What this guide covers

How session musician payments work
Buy-out fees vs royalty participation
PPL registration for session players
Credits and recognition
Union rates and guidelines
Written agreements for sessions

Fee, usage and consent

Agree what the session fee covers. A fee for one recording session may not automatically mean unlimited use of your performance in every possible format, campaign or future product. For meaningful commercial projects, ask for written terms covering the recording, release title, artist, date, fee, payment deadline, credit, permitted uses, further payments and whether the agreement transfers or licenses any performer rights.

PPL performer claims

PPL collects certain royalties for performers when recorded music is broadcast or played in public. To benefit, you need to be registered as a performer and your performance needs to be linked to the relevant recording. Keep the track title, artist name, ISRC if available, recording date, studio, producer, label or rightsholder contact, and your performer role. That evidence makes performer claims much easier.

Credits and professional reputation

Credits are not only vanity. They help with future bookings, grants, session claims, discographies and professional credibility. Agree how you will be credited, especially where stage names, collectives, featured artist billing or anonymous session work are involved. If credit is important, include it in the written agreement rather than assuming it will be added later.

Session Work Checklist

  • Agree the fee and usage in writing before the session
  • Clarify if it is a buy-out or includes royalty participation
  • Confirm credit arrangements and how you will be listed
  • Register with PPL as a performer
  • Keep records of all sessions you play on
  • Invoice promptly with session details
  • Log the track details for PPL claims
  • Understand what the recording will be used for

This checklist is for general education only and is not legal, tax or financial advice.

Common mistakes to avoid

Not agreeing terms before starting work
Assuming credits will be given automatically
Failing to register as a performer with PPL
Not tracking sessions for royalty claims
Accepting verbal agreements for significant work
Not understanding buy-out implications

Records to keep

Session booking confirmation and written terms
Invoice, payment receipt and expenses record
Recording title, artist, producer, studio and date
ISRC, release link and label or rightsholder details
Performer role, instrument and credit wording
PPL performer claim confirmations and correspondence

When to speak to a qualified professional

If you are not paid for completed session work
For long-term or exclusive session arrangements
When offered unusual contract terms
If credits are missing from releases
For union membership and rate advice

Educational Disclaimer: This guide is for general educational purposes only and does not constitute legal, tax or financial advice.

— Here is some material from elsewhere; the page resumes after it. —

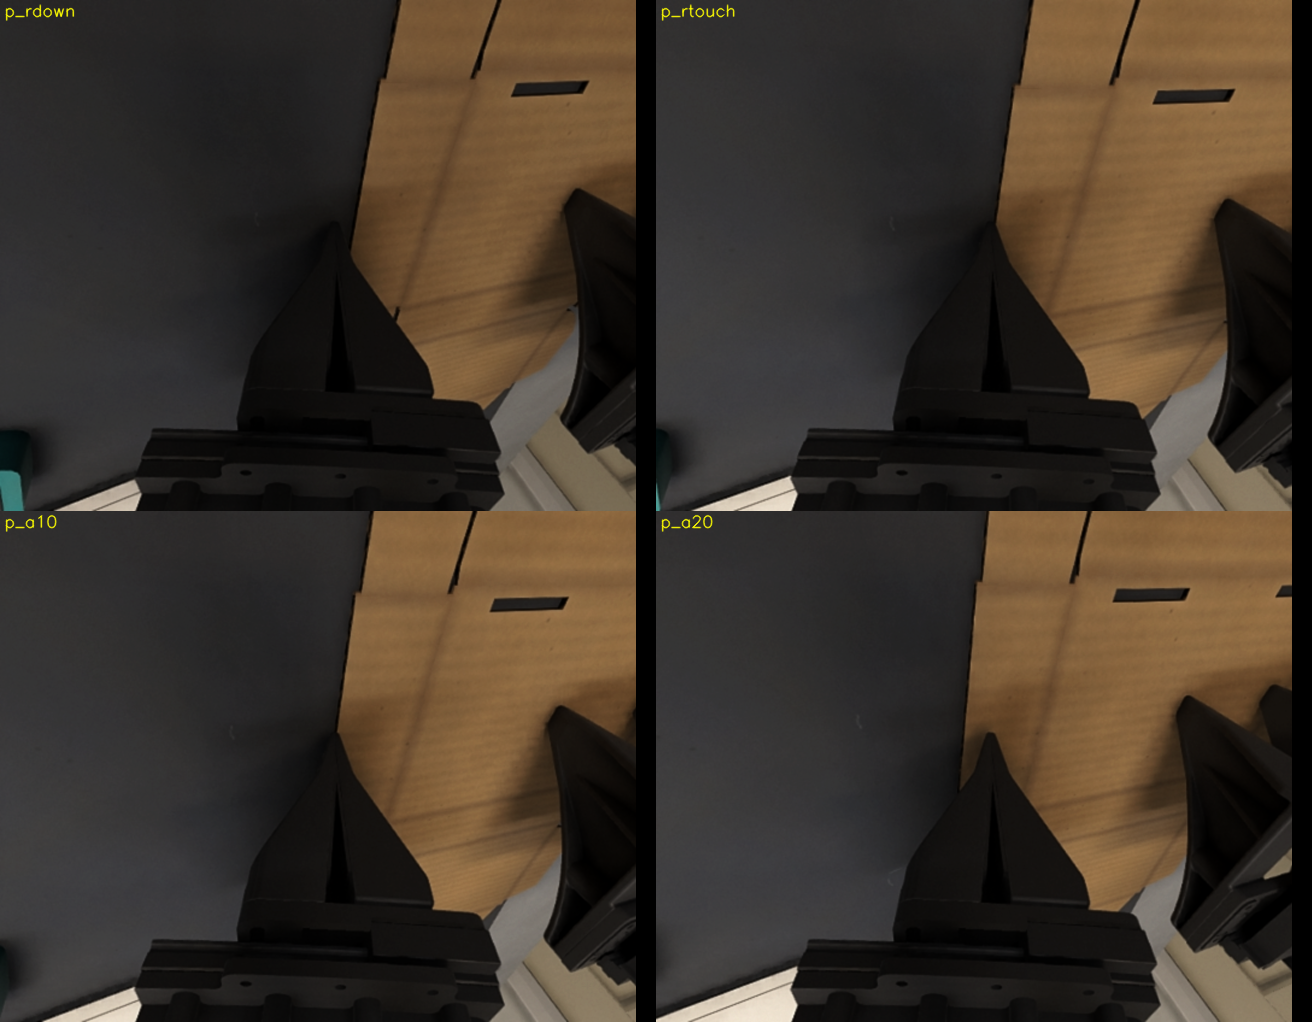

The information provided is based on publicly available resources and may not reflect the most current legal developments. Always consult with qualified professionals for advice specific to your situation. Musicians Rights UK is not a trade union, collecting society, law firm, royalty collection society, publishing administrator or government body.

Quick answers

Do session musicians get royalties?

They can. A session fee is separate from certain performer income routes, such as PPL performer royalties, and from any royalties specifically negotiated in a contract.

What should I agree before a recording session?

Agree the fee, payment deadline, usage, credit, expenses, cancellation terms, performer rights wording and who will register the recording details.

Can I claim PPL if I played on a track?

If you performed on a qualifying recording, register with PPL and keep enough track and session evidence to support your performer claim.